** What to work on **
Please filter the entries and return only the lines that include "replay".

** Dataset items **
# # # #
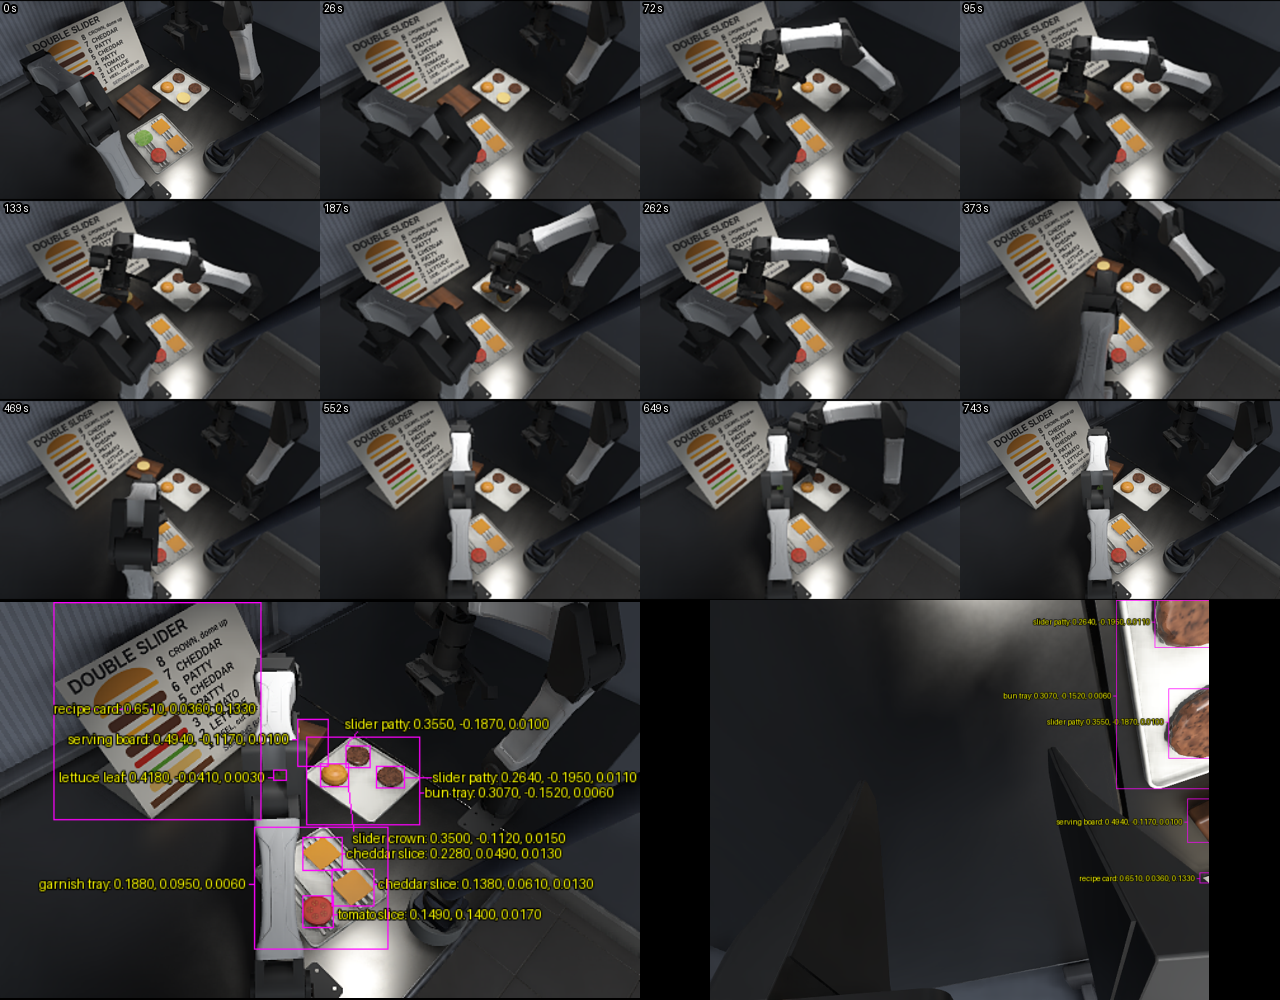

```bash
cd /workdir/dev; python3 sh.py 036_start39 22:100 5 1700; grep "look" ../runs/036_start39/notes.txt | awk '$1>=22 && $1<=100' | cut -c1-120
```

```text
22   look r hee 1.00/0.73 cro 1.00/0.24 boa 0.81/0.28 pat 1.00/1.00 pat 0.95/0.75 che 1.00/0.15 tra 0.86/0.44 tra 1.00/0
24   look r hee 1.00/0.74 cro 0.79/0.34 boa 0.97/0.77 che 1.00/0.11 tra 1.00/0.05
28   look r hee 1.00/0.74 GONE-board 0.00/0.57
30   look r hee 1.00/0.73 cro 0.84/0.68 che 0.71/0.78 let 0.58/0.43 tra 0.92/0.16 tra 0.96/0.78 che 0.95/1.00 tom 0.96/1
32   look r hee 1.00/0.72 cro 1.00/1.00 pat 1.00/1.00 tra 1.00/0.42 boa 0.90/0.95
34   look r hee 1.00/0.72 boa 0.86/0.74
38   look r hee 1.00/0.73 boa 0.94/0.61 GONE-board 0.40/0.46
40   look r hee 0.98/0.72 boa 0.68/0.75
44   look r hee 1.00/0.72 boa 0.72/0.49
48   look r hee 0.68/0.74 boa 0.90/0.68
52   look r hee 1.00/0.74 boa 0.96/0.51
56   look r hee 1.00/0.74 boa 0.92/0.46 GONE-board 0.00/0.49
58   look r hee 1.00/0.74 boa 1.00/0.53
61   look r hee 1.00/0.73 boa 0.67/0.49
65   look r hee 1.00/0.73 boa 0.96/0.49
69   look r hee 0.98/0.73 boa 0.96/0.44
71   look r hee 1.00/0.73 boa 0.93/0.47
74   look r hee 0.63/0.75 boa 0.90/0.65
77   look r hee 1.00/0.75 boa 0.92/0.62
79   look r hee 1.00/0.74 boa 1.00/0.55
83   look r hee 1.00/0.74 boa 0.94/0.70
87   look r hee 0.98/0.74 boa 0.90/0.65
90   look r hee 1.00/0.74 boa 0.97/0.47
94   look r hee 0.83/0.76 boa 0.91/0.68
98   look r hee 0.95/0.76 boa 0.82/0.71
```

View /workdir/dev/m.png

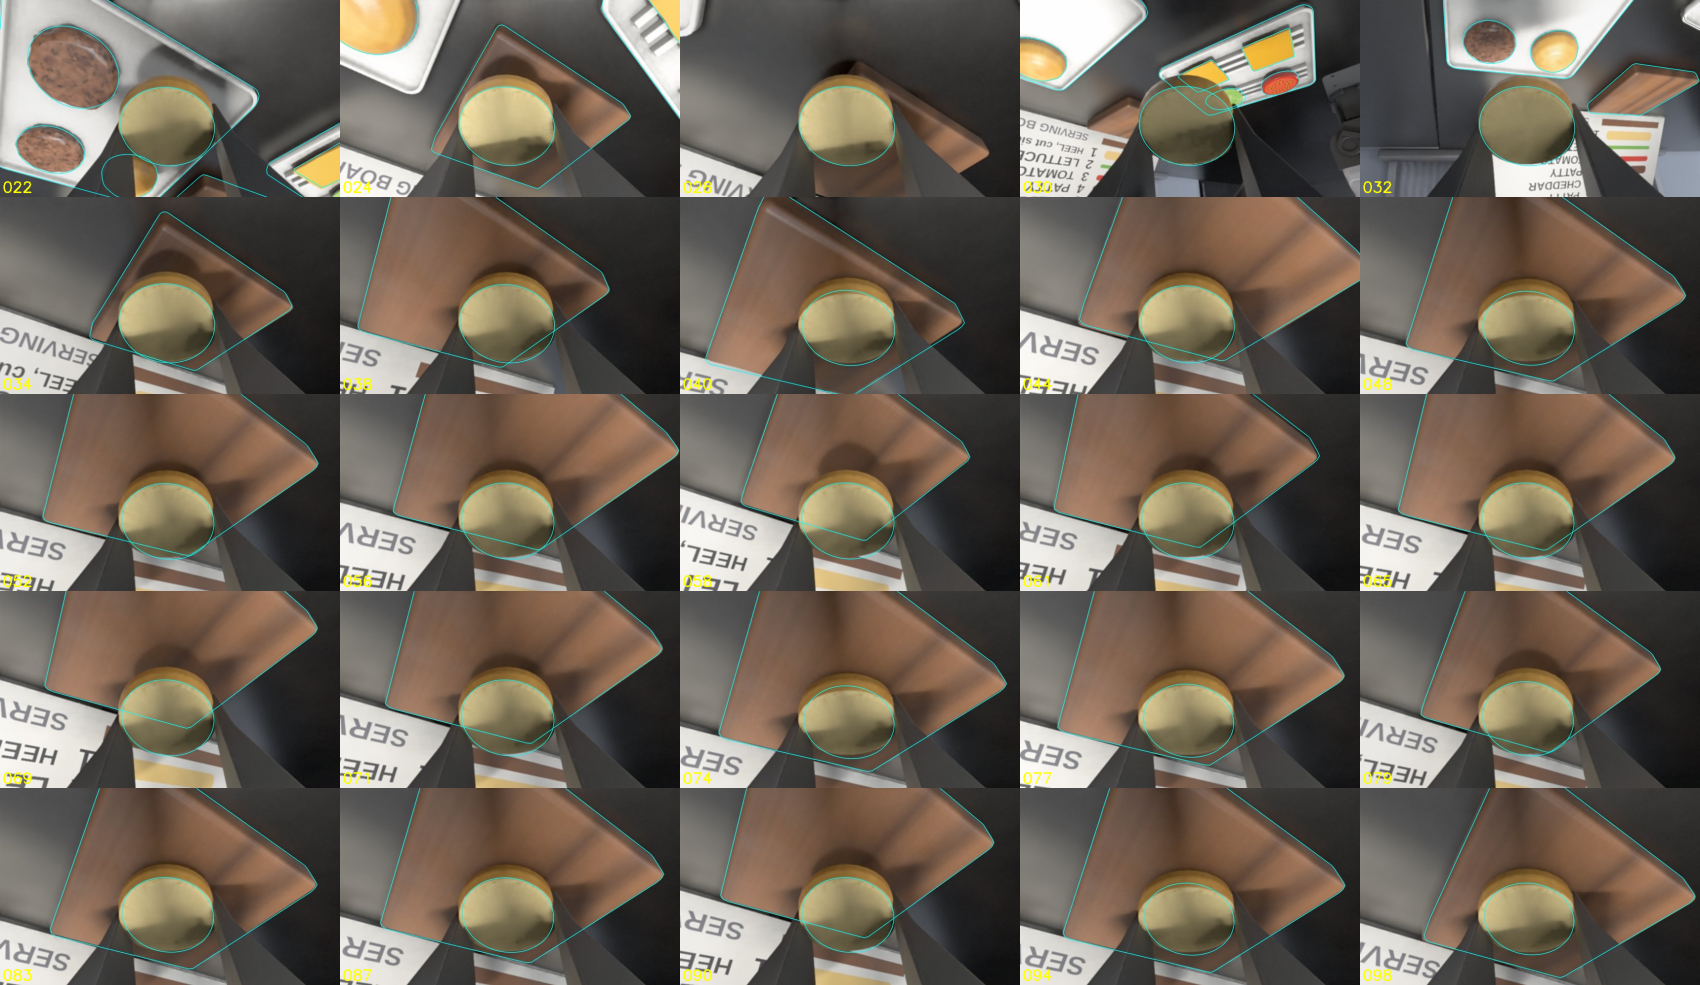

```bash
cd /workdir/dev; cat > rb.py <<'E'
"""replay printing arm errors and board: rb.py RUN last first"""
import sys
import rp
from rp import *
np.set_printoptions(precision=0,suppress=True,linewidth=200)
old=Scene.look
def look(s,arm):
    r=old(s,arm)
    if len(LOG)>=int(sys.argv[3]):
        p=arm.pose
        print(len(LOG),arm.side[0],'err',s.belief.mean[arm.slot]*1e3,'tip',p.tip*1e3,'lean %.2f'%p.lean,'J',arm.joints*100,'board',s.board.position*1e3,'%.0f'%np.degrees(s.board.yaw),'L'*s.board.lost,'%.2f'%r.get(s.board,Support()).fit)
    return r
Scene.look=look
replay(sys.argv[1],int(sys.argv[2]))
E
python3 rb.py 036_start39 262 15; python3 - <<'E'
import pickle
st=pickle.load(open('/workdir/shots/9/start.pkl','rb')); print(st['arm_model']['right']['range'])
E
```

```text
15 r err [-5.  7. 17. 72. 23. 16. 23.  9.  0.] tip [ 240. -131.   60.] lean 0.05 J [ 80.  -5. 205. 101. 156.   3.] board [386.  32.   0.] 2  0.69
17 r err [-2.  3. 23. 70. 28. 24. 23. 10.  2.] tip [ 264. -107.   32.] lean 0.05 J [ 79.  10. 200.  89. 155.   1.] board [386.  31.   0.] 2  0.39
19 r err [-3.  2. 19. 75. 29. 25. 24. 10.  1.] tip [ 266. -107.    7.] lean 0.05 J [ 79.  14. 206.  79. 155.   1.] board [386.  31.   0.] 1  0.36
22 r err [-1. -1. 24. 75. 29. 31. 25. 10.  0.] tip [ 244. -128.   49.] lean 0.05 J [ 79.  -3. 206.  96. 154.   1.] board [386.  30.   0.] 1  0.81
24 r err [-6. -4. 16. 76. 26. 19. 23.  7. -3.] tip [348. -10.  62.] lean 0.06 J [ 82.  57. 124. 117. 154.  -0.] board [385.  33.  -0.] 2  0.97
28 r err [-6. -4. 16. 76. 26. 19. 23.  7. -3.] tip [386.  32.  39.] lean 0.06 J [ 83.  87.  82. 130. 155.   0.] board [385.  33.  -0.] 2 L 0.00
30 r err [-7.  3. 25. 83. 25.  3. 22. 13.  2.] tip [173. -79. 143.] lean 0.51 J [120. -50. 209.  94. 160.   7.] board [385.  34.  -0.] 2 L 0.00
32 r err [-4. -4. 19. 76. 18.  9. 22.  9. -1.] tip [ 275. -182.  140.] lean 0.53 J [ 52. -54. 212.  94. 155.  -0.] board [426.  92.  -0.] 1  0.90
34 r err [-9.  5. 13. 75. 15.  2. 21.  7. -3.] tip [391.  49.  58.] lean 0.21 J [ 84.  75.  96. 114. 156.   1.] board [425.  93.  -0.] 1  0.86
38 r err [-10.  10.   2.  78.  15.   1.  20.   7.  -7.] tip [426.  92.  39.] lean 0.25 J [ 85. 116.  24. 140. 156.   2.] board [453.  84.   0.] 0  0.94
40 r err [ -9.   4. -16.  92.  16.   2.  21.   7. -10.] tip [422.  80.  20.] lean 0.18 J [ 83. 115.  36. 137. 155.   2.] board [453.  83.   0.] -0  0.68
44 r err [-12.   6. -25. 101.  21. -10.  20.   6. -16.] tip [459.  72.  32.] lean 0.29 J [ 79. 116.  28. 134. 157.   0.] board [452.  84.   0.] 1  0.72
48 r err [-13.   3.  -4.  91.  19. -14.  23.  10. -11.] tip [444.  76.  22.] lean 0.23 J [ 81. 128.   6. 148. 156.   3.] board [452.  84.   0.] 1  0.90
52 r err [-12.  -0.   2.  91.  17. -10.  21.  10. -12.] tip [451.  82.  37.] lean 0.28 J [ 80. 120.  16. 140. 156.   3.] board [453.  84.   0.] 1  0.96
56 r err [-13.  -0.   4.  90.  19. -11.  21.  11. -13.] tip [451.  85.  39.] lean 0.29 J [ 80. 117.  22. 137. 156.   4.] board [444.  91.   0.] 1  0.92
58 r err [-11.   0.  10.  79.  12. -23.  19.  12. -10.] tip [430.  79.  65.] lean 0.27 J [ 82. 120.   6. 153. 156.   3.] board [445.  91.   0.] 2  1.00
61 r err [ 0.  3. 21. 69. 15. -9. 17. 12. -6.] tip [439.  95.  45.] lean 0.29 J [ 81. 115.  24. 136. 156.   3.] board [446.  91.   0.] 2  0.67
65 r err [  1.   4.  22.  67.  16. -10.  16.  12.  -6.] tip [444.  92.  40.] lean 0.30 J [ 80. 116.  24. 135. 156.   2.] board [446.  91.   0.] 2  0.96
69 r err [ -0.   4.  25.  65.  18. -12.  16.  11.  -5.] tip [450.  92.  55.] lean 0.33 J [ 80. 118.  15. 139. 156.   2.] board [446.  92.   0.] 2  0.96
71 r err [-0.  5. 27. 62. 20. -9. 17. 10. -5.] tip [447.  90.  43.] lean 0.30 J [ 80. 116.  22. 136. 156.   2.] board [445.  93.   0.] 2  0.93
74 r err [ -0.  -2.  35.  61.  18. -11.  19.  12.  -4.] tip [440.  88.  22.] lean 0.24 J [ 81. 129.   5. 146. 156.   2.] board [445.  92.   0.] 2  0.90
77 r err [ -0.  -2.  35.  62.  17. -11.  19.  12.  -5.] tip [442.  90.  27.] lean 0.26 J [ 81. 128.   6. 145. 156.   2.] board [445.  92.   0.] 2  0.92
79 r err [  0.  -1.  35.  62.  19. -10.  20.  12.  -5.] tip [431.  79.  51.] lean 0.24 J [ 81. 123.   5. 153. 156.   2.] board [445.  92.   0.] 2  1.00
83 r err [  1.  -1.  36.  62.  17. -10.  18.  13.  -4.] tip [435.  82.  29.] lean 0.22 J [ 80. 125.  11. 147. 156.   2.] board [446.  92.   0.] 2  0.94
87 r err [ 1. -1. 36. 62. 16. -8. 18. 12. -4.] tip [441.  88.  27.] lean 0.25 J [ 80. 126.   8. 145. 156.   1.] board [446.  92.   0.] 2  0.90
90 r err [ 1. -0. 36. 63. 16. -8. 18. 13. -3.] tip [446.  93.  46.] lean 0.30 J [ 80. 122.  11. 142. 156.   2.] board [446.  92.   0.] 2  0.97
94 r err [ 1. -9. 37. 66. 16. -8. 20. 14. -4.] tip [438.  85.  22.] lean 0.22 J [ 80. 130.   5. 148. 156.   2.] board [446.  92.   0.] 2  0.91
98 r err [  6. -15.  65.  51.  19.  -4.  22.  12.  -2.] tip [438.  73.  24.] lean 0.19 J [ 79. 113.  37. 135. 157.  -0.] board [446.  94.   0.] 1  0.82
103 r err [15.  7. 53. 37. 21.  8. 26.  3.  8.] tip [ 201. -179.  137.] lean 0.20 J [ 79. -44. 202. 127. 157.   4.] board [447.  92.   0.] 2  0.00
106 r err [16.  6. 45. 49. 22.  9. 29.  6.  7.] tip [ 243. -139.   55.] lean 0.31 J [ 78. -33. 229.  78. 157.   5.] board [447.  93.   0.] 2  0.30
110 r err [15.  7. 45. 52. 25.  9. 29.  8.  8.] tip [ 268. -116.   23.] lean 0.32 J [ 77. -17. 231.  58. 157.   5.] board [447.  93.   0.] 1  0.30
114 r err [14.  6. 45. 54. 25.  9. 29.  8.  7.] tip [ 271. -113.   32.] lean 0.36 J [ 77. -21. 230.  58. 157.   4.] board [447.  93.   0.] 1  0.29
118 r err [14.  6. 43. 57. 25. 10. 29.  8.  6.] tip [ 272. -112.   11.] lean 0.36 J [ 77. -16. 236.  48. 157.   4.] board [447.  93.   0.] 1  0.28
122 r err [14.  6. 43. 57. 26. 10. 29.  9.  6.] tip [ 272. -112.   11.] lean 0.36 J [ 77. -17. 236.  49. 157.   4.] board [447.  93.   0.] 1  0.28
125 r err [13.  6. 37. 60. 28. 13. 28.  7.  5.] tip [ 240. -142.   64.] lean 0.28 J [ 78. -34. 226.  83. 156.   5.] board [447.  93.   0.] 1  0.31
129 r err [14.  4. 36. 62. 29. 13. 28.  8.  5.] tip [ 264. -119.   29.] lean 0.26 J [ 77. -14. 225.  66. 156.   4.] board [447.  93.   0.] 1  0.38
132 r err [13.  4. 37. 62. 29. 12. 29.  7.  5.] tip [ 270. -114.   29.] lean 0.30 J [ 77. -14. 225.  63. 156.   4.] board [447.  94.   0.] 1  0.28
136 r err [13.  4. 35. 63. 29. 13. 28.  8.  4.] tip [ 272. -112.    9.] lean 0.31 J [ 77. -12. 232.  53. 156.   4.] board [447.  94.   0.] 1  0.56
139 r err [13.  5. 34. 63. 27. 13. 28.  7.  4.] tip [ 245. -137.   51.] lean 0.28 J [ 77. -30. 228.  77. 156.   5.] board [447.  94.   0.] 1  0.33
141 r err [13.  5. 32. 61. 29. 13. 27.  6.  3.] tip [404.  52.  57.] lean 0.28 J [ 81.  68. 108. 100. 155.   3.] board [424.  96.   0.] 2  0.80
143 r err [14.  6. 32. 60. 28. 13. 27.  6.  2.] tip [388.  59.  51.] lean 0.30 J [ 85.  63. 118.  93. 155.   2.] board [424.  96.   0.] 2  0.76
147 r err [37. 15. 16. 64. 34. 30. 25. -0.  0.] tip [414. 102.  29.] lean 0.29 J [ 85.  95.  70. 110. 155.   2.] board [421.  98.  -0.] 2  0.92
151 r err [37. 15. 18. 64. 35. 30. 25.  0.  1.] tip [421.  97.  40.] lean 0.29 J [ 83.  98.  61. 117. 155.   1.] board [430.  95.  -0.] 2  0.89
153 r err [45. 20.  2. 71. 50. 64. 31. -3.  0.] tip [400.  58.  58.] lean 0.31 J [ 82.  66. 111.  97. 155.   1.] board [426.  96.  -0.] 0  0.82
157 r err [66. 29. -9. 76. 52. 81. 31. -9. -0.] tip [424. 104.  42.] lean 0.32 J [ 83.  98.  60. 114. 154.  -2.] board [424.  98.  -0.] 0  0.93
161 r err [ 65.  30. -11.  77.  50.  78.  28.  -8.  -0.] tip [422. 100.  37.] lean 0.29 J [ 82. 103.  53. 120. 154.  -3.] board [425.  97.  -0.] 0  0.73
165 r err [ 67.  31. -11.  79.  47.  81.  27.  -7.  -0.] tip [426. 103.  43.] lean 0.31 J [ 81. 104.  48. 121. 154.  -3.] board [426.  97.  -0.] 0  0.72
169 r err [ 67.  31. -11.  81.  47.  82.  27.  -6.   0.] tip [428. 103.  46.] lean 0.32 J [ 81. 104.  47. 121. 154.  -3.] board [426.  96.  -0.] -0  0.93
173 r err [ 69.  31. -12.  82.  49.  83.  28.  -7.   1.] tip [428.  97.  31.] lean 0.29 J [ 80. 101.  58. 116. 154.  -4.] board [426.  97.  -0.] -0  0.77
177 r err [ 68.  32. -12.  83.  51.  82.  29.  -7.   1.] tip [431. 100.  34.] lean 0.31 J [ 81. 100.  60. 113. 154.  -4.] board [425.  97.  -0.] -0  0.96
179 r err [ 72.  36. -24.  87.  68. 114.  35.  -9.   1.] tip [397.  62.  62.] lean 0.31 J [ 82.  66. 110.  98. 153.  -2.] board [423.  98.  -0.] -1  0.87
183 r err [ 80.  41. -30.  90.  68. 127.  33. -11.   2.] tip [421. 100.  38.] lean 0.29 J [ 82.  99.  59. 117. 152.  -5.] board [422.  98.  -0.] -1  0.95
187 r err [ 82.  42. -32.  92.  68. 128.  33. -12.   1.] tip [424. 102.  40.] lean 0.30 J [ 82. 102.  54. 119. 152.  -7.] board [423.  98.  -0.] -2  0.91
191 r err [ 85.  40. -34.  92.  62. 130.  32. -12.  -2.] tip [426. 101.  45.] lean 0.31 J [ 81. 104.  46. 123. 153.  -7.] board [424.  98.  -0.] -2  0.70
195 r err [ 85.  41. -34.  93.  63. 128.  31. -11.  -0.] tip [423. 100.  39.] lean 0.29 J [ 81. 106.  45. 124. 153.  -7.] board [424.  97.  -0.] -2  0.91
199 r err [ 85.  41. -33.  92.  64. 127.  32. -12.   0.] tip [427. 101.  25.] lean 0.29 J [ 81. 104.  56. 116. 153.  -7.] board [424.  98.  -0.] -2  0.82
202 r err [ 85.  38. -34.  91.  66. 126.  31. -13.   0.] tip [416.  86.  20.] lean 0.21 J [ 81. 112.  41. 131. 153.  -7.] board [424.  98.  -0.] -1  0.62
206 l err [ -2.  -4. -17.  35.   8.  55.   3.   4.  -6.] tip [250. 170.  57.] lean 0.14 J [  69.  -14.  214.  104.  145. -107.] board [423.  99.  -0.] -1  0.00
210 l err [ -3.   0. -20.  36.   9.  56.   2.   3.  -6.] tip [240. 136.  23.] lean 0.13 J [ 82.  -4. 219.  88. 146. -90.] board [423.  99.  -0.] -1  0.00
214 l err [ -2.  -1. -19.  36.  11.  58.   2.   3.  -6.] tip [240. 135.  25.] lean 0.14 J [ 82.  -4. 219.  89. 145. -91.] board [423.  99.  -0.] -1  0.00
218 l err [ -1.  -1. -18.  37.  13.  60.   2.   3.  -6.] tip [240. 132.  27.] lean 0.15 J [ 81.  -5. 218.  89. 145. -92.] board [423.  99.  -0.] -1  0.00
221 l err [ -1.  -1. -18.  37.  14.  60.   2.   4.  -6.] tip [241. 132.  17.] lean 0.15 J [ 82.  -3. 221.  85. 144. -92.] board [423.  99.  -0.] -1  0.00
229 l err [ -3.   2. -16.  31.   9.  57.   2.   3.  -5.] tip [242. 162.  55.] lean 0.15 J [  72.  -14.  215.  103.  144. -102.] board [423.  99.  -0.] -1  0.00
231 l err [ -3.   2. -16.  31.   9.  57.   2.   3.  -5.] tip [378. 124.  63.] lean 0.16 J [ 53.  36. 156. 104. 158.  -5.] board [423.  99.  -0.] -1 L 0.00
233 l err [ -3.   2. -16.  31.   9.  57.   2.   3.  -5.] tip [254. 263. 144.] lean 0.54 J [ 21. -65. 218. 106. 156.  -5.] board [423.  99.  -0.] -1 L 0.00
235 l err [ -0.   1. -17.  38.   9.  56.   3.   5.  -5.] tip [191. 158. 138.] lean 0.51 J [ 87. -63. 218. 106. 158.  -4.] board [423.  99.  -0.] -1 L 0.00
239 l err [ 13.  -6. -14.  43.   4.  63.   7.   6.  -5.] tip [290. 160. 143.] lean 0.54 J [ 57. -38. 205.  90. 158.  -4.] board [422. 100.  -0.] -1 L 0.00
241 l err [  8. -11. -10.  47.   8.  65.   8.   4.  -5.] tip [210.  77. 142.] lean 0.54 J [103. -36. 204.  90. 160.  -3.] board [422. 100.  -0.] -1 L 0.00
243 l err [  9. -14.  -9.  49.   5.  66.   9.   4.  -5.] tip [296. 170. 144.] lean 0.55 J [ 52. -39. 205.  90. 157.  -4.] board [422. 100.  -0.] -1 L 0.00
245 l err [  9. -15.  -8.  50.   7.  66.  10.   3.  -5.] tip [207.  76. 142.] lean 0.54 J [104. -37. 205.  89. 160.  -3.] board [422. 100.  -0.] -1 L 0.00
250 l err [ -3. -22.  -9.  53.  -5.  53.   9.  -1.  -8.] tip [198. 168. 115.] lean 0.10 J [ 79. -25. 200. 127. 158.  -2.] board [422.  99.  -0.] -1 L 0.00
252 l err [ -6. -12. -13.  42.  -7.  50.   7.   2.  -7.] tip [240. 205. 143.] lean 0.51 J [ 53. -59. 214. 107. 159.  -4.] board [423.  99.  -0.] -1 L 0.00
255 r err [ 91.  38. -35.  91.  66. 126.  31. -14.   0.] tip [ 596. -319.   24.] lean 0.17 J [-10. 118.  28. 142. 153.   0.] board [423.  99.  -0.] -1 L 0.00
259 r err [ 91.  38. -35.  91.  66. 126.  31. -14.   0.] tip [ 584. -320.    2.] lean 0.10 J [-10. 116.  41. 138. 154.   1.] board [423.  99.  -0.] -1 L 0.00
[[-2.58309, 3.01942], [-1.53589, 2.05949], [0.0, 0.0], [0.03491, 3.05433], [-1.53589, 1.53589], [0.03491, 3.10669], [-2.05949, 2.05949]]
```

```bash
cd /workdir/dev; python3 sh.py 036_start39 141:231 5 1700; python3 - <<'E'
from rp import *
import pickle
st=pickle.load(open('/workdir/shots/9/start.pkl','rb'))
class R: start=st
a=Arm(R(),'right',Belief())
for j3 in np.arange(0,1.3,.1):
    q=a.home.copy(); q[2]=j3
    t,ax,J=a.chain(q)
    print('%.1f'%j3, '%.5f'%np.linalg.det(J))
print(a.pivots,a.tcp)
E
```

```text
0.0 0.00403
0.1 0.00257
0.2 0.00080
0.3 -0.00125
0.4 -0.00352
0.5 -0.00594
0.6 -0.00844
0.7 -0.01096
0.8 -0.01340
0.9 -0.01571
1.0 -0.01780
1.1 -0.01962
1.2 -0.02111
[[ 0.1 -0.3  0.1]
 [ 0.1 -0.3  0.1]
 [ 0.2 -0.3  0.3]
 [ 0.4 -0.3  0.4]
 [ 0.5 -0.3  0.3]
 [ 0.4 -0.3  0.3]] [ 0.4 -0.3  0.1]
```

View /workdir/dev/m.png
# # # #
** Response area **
"""replay printing arm errors and board: rb.py RUN last first"""
replay(sys.argv[1],int(sys.argv[2]))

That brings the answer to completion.